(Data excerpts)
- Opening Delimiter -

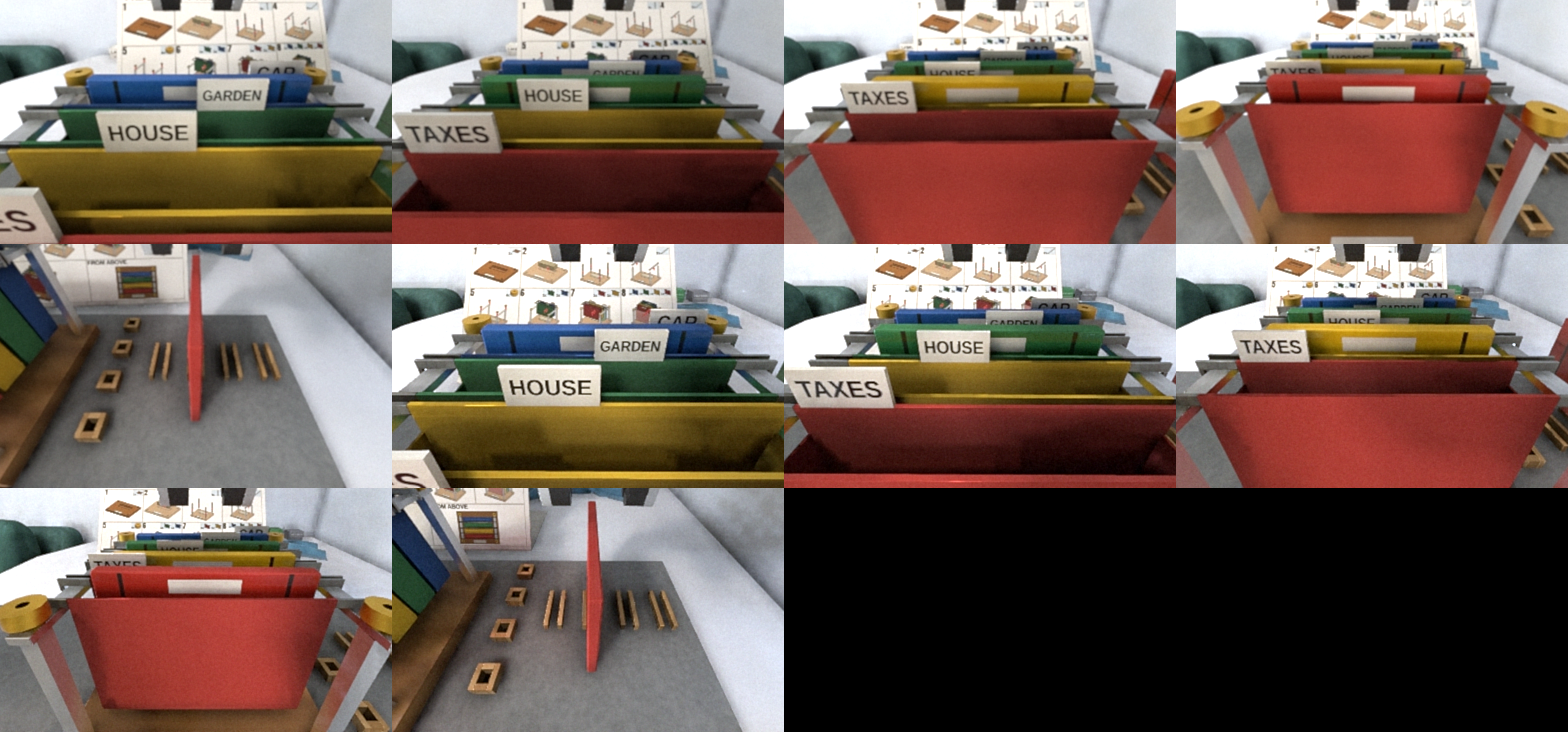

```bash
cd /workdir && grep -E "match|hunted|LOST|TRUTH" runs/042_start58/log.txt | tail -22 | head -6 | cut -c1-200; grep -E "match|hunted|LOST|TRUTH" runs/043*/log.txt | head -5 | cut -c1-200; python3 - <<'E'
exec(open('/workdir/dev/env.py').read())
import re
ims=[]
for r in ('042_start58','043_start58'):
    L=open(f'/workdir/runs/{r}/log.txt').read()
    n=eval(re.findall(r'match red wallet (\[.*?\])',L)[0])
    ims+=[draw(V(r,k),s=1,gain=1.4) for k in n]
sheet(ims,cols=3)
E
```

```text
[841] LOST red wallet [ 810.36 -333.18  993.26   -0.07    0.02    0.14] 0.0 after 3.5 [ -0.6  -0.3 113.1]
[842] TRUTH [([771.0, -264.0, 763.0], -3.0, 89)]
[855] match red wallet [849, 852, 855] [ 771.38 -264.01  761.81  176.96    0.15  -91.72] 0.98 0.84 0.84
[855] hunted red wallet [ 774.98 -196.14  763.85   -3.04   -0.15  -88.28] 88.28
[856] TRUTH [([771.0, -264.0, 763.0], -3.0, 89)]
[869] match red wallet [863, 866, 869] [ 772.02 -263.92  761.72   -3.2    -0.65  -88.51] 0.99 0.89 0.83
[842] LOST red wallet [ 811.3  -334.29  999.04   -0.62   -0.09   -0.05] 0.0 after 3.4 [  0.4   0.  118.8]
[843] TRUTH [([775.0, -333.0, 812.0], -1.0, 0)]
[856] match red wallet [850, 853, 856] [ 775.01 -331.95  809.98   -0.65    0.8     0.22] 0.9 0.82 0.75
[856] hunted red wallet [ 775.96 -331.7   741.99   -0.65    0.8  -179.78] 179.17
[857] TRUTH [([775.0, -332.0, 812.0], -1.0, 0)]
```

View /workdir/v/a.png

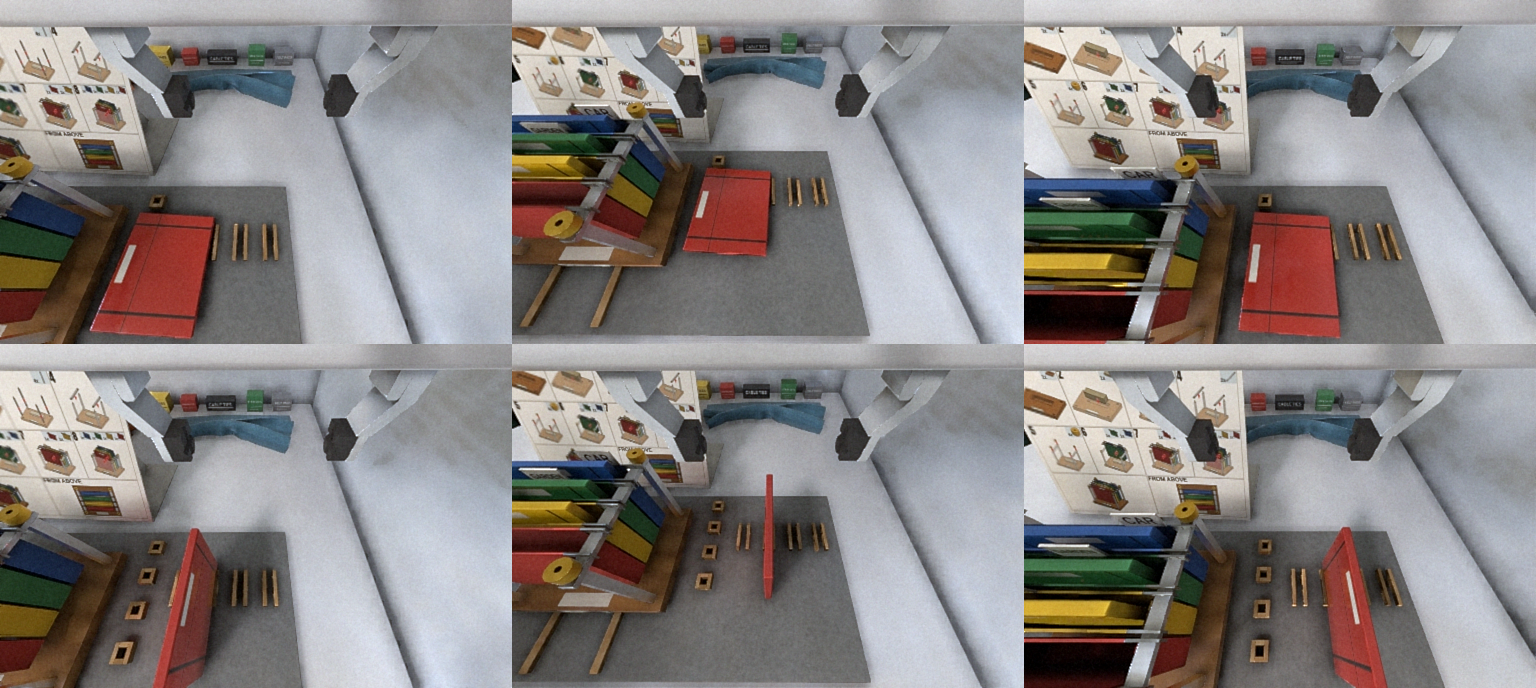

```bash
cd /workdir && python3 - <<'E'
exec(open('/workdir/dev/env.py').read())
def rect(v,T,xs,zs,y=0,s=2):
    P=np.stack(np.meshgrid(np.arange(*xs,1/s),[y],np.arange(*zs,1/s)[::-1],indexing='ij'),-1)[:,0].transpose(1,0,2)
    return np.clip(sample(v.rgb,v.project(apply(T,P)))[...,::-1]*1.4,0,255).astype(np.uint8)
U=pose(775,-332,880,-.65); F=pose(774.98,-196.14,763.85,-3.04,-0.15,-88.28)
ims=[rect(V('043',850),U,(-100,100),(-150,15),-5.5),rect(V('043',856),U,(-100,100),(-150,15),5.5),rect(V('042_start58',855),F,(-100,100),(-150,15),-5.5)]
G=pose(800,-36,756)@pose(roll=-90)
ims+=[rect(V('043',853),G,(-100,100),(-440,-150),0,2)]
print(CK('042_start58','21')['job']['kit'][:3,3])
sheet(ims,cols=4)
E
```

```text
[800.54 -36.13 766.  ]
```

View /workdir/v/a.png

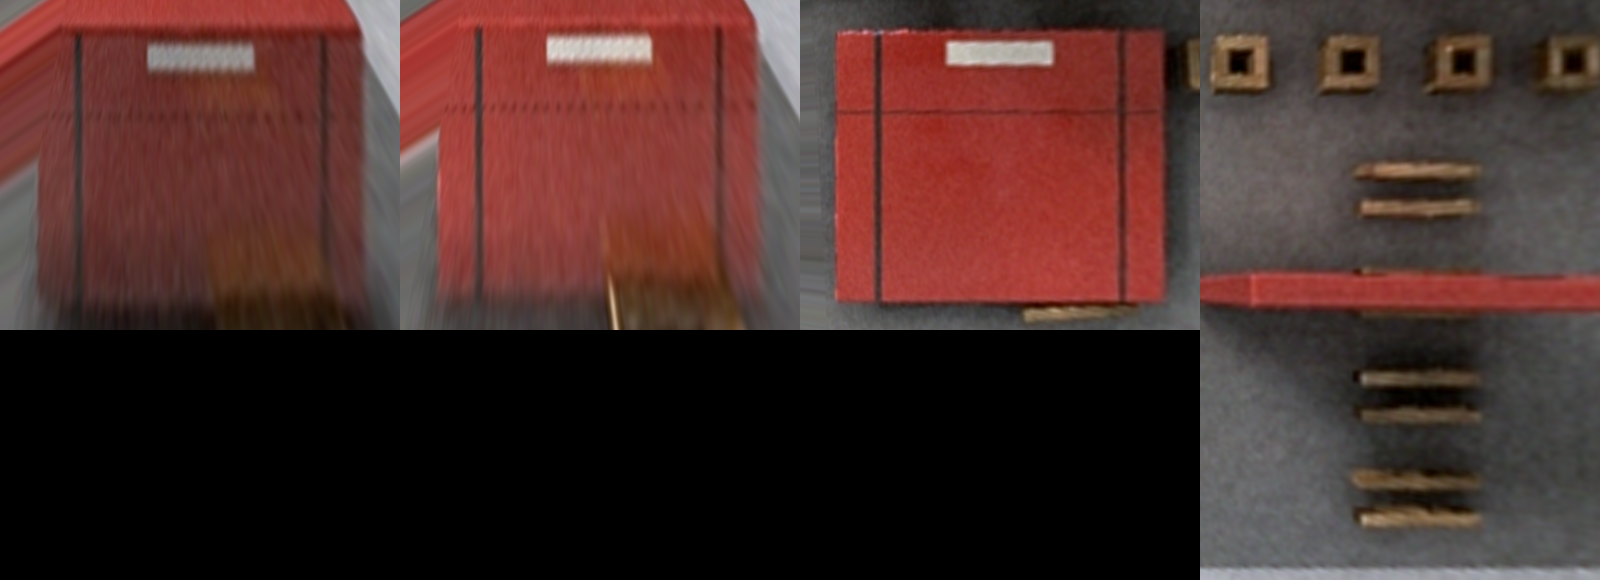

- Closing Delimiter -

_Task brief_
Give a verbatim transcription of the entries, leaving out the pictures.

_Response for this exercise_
```bash
cd /workdir && grep -E "match|hunted|LOST|TRUTH" runs/042_start58/log.txt | tail -22 | head -6 | cut -c1-200; grep -E "match|hunted|LOST|TRUTH" runs/043*/log.txt | head -5 | cut -c1-200; python3 - <<'E'
exec(open('/workdir/dev/env.py').read())
import re
ims=[]
for r in ('042_start58','043_start58'):
    L=open(f'/workdir/runs/{r}/log.txt').read()
    n=eval(re.findall(r'match red wallet (\[.*?\])',L)[0])
    ims+=[draw(V(r,k),s=1,gain=1.4) for k in n]
sheet(ims,cols=3)
E
```

```text
[841] LOST red wallet [ 810.36 -333.18  993.26   -0.07    0.02    0.14] 0.0 after 3.5 [ -0.6  -0.3 113.1]
[842] TRUTH [([771.0, -264.0, 763.0], -3.0, 89)]
[855] match red wallet [849, 852, 855] [ 771.38 -264.01  761.81  176.96    0.15  -91.72] 0.98 0.84 0.84
[855] hunted red wallet [ 774.98 -196.14  763.85   -3.04   -0.15  -88.28] 88.28
[856] TRUTH [([771.0, -264.0, 763.0], -3.0, 89)]
[869] match red wallet [863, 866, 869] [ 772.02 -263.92  761.72   -3.2    -0.65  -88.51] 0.99 0.89 0.83
[842] LOST red wallet [ 811.3  -334.29  999.04   -0.62   -0.09   -0.05] 0.0 after 3.4 [  0.4   0.  118.8]
[843] TRUTH [([775.0, -333.0, 812.0], -1.0, 0)]
[856] match red wallet [850, 853, 856] [ 775.01 -331.95  809.98   -0.65    0.8     0.22] 0.9 0.82 0.75
[856] hunted red wallet [ 775.96 -331.7   741.99   -0.65    0.8  -179.78] 179.17
[857] TRUTH [([775.0, -332.0, 812.0], -1.0, 0)]
```

View /workdir/v/a.png


```bash
cd /workdir && python3 - <<'E'
exec(open('/workdir/dev/env.py').read())
def rect(v,T,xs,zs,y=0,s=2):
    P=np.stack(np.meshgrid(np.arange(*xs,1/s),[y],np.arange(*zs,1/s)[::-1],indexing='ij'),-1)[:,0].transpose(1,0,2)
    return np.clip(sample(v.rgb,v.project(apply(T,P)))[...,::-1]*1.4,0,255).astype(np.uint8)
U=pose(775,-332,880,-.65); F=pose(774.98,-196.14,763.85,-3.04,-0.15,-88.28)
ims=[rect(V('043',850),U,(-100,100),(-150,15),-5.5),rect(V('043',856),U,(-100,100),(-150,15),5.5),rect(V('042_start58',855),F,(-100,100),(-150,15),-5.5)]
G=pose(800,-36,756)@pose(roll=-90)
ims+=[rect(V('043',853),G,(-100,100),(-440,-150),0,2)]
print(CK('042_start58','21')['job']['kit'][:3,3])
sheet(ims,cols=4)
E
```

```text
[800.54 -36.13 766.  ]
```

View /workdir/v/a.png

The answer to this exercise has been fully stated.